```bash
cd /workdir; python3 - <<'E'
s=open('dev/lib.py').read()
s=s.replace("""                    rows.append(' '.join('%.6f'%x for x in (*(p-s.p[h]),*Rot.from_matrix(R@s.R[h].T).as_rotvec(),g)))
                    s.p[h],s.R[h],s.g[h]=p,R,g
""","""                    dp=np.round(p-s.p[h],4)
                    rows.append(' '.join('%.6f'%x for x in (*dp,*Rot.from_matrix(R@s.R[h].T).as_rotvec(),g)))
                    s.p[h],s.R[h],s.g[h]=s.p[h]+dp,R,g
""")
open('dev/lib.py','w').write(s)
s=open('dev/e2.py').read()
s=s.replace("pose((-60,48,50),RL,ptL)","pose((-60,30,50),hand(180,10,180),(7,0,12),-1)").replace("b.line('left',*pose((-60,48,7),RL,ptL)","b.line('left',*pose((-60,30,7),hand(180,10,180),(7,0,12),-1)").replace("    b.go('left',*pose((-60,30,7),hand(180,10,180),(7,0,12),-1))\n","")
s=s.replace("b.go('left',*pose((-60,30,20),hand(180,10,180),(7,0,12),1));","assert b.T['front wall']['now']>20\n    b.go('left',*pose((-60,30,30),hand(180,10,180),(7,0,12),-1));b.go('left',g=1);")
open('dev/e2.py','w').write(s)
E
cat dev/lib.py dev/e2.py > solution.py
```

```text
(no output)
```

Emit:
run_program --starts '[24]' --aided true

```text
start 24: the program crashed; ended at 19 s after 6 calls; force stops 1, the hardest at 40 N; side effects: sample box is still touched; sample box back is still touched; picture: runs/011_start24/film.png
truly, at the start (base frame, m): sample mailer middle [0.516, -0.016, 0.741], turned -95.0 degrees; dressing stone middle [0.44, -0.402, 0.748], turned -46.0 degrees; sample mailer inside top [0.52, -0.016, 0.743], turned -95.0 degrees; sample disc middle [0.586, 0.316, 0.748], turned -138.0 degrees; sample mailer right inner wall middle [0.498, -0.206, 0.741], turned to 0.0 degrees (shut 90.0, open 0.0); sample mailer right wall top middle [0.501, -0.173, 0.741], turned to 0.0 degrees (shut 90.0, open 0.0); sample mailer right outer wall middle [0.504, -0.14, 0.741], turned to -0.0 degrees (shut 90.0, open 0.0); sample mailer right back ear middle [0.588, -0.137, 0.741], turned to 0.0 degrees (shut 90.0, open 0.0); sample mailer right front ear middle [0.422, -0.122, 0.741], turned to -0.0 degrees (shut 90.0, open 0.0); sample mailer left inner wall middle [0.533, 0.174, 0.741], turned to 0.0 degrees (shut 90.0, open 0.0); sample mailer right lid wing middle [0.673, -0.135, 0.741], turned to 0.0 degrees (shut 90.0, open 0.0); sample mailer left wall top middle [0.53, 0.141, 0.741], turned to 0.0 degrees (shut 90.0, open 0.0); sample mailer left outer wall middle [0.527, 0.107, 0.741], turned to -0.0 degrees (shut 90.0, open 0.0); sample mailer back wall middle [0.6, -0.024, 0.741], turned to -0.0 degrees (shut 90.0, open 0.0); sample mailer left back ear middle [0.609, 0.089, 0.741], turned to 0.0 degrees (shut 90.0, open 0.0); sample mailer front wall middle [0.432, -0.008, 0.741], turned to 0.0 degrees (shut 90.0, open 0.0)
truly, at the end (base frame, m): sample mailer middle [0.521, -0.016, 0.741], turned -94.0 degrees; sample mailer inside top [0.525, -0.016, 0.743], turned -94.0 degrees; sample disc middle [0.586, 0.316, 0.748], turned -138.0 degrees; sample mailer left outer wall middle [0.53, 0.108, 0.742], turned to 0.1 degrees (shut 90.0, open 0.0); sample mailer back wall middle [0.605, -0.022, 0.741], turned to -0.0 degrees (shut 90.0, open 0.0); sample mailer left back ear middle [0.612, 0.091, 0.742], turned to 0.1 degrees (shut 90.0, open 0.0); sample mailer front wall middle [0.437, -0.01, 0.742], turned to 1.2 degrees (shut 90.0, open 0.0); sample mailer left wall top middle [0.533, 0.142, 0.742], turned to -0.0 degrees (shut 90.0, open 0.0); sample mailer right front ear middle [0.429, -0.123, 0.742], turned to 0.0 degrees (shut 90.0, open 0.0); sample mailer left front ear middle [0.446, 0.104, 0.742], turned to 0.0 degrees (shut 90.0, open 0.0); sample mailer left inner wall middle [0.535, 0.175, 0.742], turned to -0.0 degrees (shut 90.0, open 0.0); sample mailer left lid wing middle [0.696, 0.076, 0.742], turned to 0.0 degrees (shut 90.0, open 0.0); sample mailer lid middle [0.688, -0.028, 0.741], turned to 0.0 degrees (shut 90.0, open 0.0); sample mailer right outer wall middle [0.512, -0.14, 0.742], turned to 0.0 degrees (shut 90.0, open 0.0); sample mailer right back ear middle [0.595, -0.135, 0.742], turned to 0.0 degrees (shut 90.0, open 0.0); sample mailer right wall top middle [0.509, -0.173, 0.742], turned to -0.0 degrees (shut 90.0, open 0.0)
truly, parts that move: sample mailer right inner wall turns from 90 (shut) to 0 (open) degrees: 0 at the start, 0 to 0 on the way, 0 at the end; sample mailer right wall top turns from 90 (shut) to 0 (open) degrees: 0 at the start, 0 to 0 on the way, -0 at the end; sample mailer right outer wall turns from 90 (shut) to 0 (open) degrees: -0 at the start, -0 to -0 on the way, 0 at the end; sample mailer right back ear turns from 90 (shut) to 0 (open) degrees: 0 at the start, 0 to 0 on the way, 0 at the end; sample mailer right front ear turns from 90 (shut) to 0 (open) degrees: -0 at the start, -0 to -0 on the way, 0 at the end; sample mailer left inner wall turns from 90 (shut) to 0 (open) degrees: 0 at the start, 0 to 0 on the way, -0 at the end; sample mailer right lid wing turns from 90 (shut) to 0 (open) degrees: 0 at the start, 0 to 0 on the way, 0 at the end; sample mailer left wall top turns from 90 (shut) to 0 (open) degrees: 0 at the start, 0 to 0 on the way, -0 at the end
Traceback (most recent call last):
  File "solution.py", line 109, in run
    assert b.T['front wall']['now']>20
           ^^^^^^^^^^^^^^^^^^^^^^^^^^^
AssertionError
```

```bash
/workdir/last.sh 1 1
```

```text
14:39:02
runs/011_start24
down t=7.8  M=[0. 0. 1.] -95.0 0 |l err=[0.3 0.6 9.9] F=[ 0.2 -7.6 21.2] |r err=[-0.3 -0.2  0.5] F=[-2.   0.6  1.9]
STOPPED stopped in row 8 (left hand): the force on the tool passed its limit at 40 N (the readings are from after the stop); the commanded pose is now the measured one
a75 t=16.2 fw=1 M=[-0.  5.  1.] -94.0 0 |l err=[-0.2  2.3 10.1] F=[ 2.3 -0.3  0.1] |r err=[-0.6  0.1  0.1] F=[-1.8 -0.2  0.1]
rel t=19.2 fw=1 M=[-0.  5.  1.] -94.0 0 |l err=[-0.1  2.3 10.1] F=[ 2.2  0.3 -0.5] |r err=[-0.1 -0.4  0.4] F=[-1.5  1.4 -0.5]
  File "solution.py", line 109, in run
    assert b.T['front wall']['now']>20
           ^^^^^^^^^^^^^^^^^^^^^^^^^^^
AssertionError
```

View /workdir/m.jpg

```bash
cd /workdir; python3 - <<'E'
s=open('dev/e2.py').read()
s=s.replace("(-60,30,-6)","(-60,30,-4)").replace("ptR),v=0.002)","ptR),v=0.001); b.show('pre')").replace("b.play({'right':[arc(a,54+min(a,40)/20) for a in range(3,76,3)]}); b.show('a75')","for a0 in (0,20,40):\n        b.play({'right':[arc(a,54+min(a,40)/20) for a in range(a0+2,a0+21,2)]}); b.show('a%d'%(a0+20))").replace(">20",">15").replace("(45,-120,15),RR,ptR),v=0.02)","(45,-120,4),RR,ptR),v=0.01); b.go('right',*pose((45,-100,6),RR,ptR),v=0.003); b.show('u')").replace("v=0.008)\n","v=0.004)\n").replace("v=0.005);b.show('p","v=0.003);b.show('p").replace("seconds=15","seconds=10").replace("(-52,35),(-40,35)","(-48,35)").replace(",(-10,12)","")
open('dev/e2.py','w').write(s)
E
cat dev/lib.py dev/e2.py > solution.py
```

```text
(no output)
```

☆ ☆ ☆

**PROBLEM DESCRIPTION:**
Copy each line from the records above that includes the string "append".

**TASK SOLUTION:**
s=s.replace("""                    rows.append(' '.join('%.6f'%x for x in (*(p-s.p[h]),*Rot.from_matrix(R@s.R[h].T).as_rotvec(),g)))
                    rows.append(' '.join('%.6f'%x for x in (*dp,*Rot.from_matrix(R@s.R[h].T).as_rotvec(),g)))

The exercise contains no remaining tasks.